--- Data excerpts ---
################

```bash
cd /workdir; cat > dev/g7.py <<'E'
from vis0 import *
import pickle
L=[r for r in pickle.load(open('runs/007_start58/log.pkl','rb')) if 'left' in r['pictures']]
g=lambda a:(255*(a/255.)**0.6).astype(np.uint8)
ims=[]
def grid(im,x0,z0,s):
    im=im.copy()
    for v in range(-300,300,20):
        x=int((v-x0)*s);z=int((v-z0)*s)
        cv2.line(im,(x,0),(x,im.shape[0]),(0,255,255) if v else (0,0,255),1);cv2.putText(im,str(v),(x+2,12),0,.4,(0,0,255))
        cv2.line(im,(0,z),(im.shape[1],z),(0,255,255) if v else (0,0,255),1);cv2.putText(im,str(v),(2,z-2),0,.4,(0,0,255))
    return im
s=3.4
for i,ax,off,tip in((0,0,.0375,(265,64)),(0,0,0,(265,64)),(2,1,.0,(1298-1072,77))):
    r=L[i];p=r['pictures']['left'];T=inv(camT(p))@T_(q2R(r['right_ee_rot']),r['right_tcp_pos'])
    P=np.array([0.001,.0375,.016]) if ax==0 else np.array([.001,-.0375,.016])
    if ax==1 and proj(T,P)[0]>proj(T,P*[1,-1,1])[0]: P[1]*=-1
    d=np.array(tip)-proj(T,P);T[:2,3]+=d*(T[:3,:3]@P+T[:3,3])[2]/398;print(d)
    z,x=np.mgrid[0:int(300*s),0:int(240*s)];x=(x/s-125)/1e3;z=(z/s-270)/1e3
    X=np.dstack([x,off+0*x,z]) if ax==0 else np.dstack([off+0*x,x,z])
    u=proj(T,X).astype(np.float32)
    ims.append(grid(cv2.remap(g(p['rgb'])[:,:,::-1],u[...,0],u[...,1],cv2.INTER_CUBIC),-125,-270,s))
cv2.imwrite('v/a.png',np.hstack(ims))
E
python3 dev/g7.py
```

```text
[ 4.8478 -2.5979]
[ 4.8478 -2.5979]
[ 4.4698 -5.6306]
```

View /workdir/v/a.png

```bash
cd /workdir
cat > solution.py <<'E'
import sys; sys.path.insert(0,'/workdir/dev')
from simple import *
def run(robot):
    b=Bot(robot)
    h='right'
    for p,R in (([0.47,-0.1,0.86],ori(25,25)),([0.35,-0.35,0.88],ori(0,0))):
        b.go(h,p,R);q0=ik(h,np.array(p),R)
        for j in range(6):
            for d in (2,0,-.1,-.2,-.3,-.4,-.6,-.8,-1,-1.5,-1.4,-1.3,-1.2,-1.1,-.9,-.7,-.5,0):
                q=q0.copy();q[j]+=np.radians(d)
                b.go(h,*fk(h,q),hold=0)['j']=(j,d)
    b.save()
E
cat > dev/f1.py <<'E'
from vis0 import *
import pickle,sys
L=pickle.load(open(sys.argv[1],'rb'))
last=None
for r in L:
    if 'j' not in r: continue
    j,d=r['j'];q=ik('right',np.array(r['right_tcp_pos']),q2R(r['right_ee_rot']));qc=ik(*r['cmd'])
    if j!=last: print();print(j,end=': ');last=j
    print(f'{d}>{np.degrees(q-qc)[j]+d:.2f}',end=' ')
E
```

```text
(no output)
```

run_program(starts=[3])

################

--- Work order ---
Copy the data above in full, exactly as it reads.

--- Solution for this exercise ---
```bash
cd /workdir; cat > dev/g7.py <<'E'
from vis0 import *
import pickle
L=[r for r in pickle.load(open('runs/007_start58/log.pkl','rb')) if 'left' in r['pictures']]
g=lambda a:(255*(a/255.)**0.6).astype(np.uint8)
ims=[]
def grid(im,x0,z0,s):
    im=im.copy()
    for v in range(-300,300,20):
        x=int((v-x0)*s);z=int((v-z0)*s)
        cv2.line(im,(x,0),(x,im.shape[0]),(0,255,255) if v else (0,0,255),1);cv2.putText(im,str(v),(x+2,12),0,.4,(0,0,255))
        cv2.line(im,(0,z),(im.shape[1],z),(0,255,255) if v else (0,0,255),1);cv2.putText(im,str(v),(2,z-2),0,.4,(0,0,255))
    return im
s=3.4
for i,ax,off,tip in((0,0,.0375,(265,64)),(0,0,0,(265,64)),(2,1,.0,(1298-1072,77))):
    r=L[i];p=r['pictures']['left'];T=inv(camT(p))@T_(q2R(r['right_ee_rot']),r['right_tcp_pos'])
    P=np.array([0.001,.0375,.016]) if ax==0 else np.array([.001,-.0375,.016])
    if ax==1 and proj(T,P)[0]>proj(T,P*[1,-1,1])[0]: P[1]*=-1
    d=np.array(tip)-proj(T,P);T[:2,3]+=d*(T[:3,:3]@P+T[:3,3])[2]/398;print(d)
    z,x=np.mgrid[0:int(300*s),0:int(240*s)];x=(x/s-125)/1e3;z=(z/s-270)/1e3
    X=np.dstack([x,off+0*x,z]) if ax==0 else np.dstack([off+0*x,x,z])
    u=proj(T,X).astype(np.float32)
    ims.append(grid(cv2.remap(g(p['rgb'])[:,:,::-1],u[...,0],u[...,1],cv2.INTER_CUBIC),-125,-270,s))
cv2.imwrite('v/a.png',np.hstack(ims))
E
python3 dev/g7.py
```

```text
[ 4.8478 -2.5979]
[ 4.8478 -2.5979]
[ 4.4698 -5.6306]
```

View /workdir/v/a.png

```bash
cd /workdir
cat > solution.py <<'E'
import sys; sys.path.insert(0,'/workdir/dev')
from simple import *
def run(robot):
    b=Bot(robot)
    h='right'
    for p,R in (([0.47,-0.1,0.86],ori(25,25)),([0.35,-0.35,0.88],ori(0,0))):
        b.go(h,p,R);q0=ik(h,np.array(p),R)
        for j in range(6):
            for d in (2,0,-.1,-.2,-.3,-.4,-.6,-.8,-1,-1.5,-1.4,-1.3,-1.2,-1.1,-.9,-.7,-.5,0):
                q=q0.copy();q[j]+=np.radians(d)
                b.go(h,*fk(h,q),hold=0)['j']=(j,d)
    b.save()
E
cat > dev/f1.py <<'E'
from vis0 import *
import pickle,sys
L=pickle.load(open(sys.argv[1],'rb'))
last=None
for r in L:
    if 'j' not in r: continue
    j,d=r['j'];q=ik('right',np.array(r['right_tcp_pos']),q2R(r['right_ee_rot']));qc=ik(*r['cmd'])
    if j!=last: print();print(j,end=': ');last=j
    print(f'{d}>{np.degrees(q-qc)[j]+d:.2f}',end=' ')
E
```

```text
(no output)
```

run_program(starts=[3])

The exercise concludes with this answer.